Too much!
Listen.
If there is anyone upset that they found out about my move or marriage through here or a mutual friend instead of from me, don’t be. I’m not saying that there is, I don’t know, but I’m sure I’d be a little upset if a person I considered a close friend didn’t keep me in the loop about something like this.
I haven’t told anyone outside of my immediate family (brother, parents), my friends in New York since I obviously wouldn’t be seeing them again any time soon and friends that I have met in person since I’ve gotten back. No one else.
I refuse to let any family know just yet because I don’t want the word to spread like wildfire. The news can drop here at 2pm and travel around the world and come back to my parents within hours or less. And then there will be phone calls with aunties wanting to know more or *gasp* wanting to talk to me. No thank you!! I truly do not have time for that. I barely have time for myself!
I’m trying to keep this as low-key as possible. I want to talk to my friends more in-depth when I see them in person because I hate talking on the phone. That’s why I only mentioned it “publicly” on here and not on facebook, my other tumblr or twitter. The only people I really want to know already read this, but I will talk to them in person when the time comes.
The next few weeks for me are going to be so terribly grueling and packed with work and errands that I’m having a mini-freakout and I’m sitting here writing this instead of getting stuff done. I have to code four sites (and I’m not that as good at coding as I am at designing), finish designing six web pages, pull some banner ads out of my ass and look for apartments for early May move-in, find a good CPA that has experience with freelancers and small businesses to do our business and personal taxes or file an extension, look for rings that aren’t ostentatious like most brides seem to love, and shop for nice clothes for our court marriage and the mosque. That’s just me.

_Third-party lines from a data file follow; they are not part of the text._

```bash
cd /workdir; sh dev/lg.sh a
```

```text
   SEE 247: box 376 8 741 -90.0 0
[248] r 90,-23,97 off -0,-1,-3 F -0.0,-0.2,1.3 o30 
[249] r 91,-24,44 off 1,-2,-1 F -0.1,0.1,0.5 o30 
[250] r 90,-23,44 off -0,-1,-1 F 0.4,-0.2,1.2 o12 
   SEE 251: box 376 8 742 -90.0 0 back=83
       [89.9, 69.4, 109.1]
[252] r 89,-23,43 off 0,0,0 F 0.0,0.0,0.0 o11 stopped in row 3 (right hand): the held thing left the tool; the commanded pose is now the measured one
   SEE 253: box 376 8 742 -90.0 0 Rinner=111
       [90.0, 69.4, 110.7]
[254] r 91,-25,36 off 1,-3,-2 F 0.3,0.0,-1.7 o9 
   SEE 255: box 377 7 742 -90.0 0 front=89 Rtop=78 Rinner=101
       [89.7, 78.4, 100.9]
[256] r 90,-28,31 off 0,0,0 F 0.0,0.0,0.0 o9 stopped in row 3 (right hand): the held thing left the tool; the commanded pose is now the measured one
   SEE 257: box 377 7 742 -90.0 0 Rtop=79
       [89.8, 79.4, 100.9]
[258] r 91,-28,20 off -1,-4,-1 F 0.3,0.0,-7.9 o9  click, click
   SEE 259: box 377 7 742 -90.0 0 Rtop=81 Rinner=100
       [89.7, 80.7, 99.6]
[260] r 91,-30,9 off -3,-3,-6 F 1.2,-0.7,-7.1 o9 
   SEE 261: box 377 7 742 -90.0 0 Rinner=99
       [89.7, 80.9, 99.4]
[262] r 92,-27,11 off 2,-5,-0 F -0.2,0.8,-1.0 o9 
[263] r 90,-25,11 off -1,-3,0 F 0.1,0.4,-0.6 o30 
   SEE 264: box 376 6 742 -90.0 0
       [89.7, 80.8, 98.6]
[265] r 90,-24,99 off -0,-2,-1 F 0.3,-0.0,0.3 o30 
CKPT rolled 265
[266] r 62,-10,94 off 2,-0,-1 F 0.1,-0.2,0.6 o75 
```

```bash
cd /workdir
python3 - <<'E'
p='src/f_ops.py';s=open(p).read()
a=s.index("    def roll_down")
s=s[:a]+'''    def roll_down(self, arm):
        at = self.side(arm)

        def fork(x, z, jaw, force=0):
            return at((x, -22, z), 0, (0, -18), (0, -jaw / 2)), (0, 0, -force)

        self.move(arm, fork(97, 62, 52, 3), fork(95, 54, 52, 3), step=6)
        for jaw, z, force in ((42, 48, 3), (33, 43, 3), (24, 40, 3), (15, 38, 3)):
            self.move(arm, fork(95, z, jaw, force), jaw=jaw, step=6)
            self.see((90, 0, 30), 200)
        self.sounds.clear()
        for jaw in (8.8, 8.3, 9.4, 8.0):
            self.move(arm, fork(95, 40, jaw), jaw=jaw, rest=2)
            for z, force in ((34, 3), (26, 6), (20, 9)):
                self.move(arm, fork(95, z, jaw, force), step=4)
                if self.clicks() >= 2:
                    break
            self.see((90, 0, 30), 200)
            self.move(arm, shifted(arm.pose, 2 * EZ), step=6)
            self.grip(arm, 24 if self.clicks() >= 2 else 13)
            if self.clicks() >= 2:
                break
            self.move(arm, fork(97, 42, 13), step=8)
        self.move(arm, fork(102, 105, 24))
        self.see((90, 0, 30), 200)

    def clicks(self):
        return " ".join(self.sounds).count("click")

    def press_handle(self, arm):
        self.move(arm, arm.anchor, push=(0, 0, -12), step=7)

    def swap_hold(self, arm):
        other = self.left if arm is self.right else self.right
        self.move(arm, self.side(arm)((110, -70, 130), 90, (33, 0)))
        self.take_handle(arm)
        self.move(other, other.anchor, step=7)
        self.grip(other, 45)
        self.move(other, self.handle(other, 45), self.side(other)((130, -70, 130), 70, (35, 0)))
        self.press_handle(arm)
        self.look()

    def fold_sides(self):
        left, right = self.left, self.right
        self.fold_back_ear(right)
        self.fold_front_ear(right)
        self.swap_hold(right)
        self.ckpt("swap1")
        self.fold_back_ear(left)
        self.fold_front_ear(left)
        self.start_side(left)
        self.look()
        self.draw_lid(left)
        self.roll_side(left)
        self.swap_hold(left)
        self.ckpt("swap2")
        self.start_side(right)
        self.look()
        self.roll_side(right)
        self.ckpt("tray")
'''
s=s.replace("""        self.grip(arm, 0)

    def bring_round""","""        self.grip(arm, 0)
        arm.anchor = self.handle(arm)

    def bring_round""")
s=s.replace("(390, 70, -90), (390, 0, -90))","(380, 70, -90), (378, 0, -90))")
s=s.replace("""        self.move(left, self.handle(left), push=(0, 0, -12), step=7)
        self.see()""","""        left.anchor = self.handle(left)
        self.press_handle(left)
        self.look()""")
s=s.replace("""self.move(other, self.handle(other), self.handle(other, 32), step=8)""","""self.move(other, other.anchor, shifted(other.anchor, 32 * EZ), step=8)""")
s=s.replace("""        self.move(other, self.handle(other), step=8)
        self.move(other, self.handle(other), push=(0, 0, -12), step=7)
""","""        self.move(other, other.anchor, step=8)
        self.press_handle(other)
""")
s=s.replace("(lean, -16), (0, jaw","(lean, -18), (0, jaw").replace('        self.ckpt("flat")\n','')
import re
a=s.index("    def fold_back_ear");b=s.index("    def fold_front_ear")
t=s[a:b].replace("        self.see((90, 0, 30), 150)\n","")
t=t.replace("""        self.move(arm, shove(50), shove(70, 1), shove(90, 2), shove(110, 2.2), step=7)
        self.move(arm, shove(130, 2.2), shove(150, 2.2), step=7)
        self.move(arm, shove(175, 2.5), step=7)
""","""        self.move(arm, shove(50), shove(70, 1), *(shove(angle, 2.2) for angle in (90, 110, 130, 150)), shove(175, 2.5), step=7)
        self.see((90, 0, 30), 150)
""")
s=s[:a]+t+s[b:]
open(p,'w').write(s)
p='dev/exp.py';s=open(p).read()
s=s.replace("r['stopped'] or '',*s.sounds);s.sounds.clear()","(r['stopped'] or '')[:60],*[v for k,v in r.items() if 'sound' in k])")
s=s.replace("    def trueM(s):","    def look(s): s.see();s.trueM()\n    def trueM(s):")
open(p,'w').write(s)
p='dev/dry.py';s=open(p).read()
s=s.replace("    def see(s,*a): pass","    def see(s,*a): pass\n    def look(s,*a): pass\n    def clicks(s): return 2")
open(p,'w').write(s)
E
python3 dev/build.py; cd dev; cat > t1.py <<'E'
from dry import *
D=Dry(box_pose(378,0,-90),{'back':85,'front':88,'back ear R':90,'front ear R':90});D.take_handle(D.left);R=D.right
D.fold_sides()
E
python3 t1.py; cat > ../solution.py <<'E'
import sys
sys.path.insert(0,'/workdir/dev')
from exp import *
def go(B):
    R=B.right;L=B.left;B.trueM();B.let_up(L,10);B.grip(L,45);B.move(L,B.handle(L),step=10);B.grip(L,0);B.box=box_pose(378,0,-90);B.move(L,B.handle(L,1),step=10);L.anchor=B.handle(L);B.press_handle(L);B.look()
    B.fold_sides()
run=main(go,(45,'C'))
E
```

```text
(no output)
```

X has so much more to do and just thinking about that makes my head hurt.
This whole entry is me procrastinating on all the stuff I have to do. I wish X knew how to code so he could help me with that but even if he did, it would be more of a burden on him at this time and he doesn’t need that.
UUUUUGHHH maaaaannnn I just want to sleep forever and wake up to find that everything has magically been completed. If only.
Alright. I have to work. I must! After I make myself a cup of tea. Yes. Right to work!